2. Start small, 25 square feet for example. Find the spot that ideally has sun all year in your yard. If it's shaded part of the year, that's OK too. Avoid the area next to buildings or fences because of possible contamination of the soil by paint, heavy metals or chemicals.
3. Remove whatever debris is covering the soil including rocks larger than a fingernail. If plants already grow there that you want somewhere else, dig them out with the shovel and plant them in the new location.
4. Cover your gardening area with organic material such as leaves, dried grass and fine plant material from your own or other's non-pesticide sprayed gardens.

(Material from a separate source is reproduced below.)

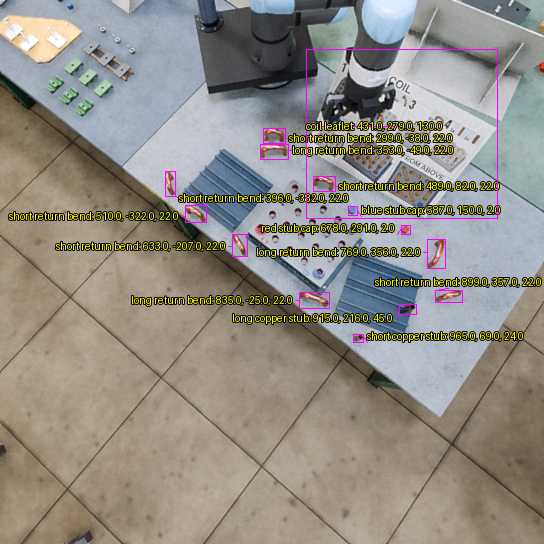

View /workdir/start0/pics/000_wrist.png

5. Get a bucketful of good compost from someone else's garden or crumbly black sweet-smelling soil from under forest trees. Spread this thinly all over your garden. You will be inoculating your soil with all manner of soil organisms, little bugs, worms and other beneficial life forms that are going to do most of the work for you in improving your soil. Water area a little if dry.
6. Use the pick or shovel to mix the top 3 inches of soil and organic material. Burying the organic material any deeper just kills the critters and wastes your energy because there may not be enough oxygen for them further down.
7. Keep the soil damp like a wrung out sponge, not soggy. Once again, you need air in the soil for life.
8. Never walk on your soil. Make a kneeling board out of a small piece of scrap plywood to avoid compacting the soil and use an old cushion to save your knees. Create the minimum width paths to be able to reach across a four foot wide bed from both sides.
9. Obtain vegetables in 4" square pots, a common size, or get plants from friends. Dig a hole slightly larger than the rootball, squeeze the sides of the pot to unstick the plant, moisten the rootball, pull it out, fluff it's roots sideways and plant it. Never let sun hit little roots, it will dry out and kill the root hairs. Mulch around it on the surface with organic material like leaves or straw to keep the soil moist underneath it. Water the root ball with a slow drip such as a bucket with a nail hole to allow air to be pulled down after the water.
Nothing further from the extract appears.